17 juillet. — En route. Nous voici sur le chemin du retour. Nous sommes dévorés par toutes sortes d’insectes, surtout des punaises. Aux haltes, il faut mettre les quatre pieds des lits dans des jarres d’eau. Malgré cette précaution, ce pauvre bébé, qui leur offre une proie plus tendre, est en sang.

Quel changement, et comme, malgré la belle saison, les pays que nous traversons semblent misérables ! Les boutiques éventrées restent fermées, le commerce est tué pour longtemps, car, par ici, on n’a pas massacré seulement des Arméniens, mais aussi des Grecs, des Syriens et des Juifs, — en somme tous les riches.

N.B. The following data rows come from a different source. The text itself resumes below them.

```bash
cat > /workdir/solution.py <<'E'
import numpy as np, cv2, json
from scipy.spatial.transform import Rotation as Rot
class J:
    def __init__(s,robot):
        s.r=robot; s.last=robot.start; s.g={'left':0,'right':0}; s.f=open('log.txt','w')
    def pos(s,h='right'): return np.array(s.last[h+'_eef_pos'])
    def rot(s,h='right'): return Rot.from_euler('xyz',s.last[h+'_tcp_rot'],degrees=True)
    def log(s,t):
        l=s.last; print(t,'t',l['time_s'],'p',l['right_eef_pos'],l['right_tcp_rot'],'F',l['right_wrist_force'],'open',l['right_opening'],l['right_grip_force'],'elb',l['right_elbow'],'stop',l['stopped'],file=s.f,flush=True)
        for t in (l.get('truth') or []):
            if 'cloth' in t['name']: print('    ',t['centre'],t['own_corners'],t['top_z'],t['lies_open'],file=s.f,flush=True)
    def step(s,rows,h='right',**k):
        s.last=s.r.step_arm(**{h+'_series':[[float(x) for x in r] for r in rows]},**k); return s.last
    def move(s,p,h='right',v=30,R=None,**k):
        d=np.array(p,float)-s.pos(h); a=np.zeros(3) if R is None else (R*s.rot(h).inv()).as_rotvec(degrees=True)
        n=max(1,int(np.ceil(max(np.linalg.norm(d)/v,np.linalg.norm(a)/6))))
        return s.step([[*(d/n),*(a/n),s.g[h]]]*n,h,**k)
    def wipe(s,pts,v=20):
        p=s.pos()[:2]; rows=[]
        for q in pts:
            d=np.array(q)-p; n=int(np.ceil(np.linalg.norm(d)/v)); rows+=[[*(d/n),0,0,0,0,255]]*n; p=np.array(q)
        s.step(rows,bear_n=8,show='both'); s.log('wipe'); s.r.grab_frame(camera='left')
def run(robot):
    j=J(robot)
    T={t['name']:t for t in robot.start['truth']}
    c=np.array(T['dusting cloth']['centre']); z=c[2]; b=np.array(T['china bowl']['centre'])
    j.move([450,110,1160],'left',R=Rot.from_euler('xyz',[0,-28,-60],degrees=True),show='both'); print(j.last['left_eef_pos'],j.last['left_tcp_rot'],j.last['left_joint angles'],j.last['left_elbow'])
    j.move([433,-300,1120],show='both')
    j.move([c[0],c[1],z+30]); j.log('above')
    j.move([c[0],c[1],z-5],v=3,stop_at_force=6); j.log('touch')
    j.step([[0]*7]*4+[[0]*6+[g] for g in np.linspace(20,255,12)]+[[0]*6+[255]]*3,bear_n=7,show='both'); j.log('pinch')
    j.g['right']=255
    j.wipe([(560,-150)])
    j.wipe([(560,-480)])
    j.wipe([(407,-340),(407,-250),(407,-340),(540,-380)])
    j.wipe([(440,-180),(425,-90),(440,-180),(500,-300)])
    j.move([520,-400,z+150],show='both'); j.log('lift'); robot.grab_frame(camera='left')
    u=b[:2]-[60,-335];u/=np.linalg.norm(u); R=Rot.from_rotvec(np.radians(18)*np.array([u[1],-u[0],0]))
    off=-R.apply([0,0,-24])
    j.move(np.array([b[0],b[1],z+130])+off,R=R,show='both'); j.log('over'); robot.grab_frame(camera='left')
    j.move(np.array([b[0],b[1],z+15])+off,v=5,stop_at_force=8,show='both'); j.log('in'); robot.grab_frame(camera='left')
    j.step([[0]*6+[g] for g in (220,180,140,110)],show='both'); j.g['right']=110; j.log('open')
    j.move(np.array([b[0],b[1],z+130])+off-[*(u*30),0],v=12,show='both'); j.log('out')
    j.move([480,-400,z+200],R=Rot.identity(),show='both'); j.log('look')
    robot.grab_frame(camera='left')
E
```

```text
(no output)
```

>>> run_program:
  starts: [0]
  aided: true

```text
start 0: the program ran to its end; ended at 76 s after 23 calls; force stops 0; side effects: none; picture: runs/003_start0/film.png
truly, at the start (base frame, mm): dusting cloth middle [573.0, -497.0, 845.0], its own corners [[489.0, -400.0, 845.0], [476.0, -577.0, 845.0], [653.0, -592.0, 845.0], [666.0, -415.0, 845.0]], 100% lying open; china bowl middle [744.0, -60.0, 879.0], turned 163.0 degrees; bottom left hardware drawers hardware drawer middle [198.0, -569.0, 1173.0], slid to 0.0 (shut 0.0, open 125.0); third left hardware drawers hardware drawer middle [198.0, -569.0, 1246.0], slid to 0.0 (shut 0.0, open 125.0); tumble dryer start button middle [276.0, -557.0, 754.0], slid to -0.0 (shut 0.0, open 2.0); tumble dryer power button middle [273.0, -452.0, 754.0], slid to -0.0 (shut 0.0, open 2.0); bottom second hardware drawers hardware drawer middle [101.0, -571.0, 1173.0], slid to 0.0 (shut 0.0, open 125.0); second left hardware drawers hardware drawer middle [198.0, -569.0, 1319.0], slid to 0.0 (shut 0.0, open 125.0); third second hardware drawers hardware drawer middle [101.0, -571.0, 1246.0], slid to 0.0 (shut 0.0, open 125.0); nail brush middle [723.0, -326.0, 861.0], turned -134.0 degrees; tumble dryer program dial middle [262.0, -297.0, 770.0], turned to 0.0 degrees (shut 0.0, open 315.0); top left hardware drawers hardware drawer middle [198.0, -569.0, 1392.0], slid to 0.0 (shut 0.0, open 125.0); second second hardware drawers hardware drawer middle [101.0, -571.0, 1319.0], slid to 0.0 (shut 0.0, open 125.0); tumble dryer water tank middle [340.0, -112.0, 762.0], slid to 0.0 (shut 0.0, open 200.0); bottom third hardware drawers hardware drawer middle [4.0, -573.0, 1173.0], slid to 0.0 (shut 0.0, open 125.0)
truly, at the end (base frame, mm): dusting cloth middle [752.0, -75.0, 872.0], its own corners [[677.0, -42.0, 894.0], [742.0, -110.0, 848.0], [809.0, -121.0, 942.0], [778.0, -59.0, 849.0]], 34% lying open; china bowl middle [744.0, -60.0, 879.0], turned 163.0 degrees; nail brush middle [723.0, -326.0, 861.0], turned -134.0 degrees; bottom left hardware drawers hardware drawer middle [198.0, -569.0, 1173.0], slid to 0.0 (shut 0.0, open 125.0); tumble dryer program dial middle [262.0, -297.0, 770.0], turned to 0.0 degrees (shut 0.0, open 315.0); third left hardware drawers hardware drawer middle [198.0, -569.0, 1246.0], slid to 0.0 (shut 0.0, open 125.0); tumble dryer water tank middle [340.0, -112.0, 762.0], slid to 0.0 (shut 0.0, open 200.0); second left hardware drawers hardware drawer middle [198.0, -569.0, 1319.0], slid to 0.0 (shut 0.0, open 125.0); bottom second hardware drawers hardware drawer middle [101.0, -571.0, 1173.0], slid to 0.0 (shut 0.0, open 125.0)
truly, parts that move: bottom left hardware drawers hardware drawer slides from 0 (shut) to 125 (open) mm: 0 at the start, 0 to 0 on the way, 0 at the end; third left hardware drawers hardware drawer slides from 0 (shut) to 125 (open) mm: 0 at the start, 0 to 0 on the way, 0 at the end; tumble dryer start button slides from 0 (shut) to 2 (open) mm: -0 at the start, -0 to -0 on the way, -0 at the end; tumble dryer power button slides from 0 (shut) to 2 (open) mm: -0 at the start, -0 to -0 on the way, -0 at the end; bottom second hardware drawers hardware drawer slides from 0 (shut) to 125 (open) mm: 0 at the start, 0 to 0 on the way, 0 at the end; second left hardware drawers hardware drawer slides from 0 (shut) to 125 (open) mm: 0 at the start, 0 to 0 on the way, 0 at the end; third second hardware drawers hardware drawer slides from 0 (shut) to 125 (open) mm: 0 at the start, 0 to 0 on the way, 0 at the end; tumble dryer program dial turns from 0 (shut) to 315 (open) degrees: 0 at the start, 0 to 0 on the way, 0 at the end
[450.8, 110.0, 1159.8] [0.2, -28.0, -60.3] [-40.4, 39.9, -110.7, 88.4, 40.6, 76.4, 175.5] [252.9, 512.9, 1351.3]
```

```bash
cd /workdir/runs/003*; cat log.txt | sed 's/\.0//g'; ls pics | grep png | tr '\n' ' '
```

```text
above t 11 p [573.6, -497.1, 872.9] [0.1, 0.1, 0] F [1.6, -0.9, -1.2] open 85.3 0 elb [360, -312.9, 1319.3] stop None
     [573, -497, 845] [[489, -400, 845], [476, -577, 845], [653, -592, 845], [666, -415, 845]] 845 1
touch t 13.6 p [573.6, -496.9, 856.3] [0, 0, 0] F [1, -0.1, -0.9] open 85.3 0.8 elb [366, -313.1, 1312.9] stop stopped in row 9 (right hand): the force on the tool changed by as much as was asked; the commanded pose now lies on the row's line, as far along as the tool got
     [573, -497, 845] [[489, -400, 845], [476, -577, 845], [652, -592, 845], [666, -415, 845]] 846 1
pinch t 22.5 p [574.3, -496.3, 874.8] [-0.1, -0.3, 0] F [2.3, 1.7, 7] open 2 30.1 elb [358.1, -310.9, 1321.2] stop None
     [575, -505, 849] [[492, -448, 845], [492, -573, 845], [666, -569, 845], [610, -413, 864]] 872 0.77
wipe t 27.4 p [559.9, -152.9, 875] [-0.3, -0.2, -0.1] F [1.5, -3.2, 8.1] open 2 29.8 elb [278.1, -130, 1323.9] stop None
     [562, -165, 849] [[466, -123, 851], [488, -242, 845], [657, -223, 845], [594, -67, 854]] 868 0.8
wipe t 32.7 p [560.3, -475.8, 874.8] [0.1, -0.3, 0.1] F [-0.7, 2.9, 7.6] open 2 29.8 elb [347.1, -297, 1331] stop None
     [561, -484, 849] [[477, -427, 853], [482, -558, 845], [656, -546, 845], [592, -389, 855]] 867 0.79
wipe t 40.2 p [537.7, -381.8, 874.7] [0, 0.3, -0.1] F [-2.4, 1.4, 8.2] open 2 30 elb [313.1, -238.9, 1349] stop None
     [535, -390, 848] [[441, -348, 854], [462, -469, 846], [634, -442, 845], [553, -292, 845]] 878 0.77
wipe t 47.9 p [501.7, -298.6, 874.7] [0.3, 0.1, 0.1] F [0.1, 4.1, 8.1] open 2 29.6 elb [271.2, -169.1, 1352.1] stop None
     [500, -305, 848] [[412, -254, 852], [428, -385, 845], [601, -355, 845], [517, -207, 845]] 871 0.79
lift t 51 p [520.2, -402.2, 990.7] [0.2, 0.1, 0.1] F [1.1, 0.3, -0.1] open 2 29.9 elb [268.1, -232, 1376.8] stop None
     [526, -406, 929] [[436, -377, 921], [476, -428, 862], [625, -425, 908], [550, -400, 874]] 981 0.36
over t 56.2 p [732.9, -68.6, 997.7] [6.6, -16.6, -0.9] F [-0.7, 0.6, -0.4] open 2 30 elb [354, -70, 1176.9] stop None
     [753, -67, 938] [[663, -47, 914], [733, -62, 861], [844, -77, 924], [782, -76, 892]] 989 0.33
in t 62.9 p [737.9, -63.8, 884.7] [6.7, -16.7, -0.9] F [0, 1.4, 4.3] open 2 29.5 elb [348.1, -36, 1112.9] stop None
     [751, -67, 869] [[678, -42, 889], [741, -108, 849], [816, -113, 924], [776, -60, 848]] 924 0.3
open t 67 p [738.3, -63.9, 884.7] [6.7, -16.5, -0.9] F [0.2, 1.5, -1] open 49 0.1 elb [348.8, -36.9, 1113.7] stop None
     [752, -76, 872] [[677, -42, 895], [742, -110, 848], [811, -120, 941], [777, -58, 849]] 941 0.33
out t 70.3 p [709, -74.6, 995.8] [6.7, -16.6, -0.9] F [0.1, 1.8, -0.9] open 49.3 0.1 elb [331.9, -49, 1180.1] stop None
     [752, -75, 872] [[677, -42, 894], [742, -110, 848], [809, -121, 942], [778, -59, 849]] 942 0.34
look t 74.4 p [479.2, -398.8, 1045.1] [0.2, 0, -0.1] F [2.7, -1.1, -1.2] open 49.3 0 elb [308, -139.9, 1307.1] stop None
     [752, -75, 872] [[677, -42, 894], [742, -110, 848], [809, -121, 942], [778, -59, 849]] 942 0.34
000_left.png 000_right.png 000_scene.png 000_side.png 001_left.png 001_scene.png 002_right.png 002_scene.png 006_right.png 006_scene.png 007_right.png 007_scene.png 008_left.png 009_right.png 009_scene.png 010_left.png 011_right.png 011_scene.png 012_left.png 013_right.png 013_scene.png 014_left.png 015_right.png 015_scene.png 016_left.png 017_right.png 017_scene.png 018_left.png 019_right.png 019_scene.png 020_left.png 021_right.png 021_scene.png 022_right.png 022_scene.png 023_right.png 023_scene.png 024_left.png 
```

Notre marche est retardée par une masse de chariots d’Arméniens qui nous précèdent. D’autres nous suivent. Tous ceux de Sivas ou des environs qui songeaient à émigrer en Europe, mais n’osaient à cause des brigands, ont profité de notre escorte. Nos zaptiés ont commencé par les bousculer, mais un mot brutal de Maurice à leur chef a tout remis en ordre. Même, au défilé qui m’avait effrayée, en venant[1], Maurice a voulu qu’une partie de l’escorte restât en arrière pour être certain que quelques bandits ne nous sépareraient pas des Arméniens pour les rançonner. Et puis, Panayoti veille, toujours à cheval ; alors, partout où nous campons, campent les émigrans. Ce cortège est plutôt désagréable, car ils font lever devant nous un nuage de poussière suffocant.

Ah ! que cela m’a fait donc plaisir d’apercevoir la mer !

Nous arrivons aux premières maisons de Samsoun faits comme des voleurs. Trouvé là, venu au-devant de nous, M, de

  1. Il en est parlé dans le Carnet de route. Il y eut là une alerte, en venant de » Samsoun (port de la Mer-Noire) à Sivas, qui est à sept journées de marche dans la montagne, et l’escorte dut charger ses armes, — mesure de précaution que M. Carlier tenta vainement de dissimuler à sa jeune femme, à qui une émotion vive pouvait être fatale, étant donné son état. M.-F.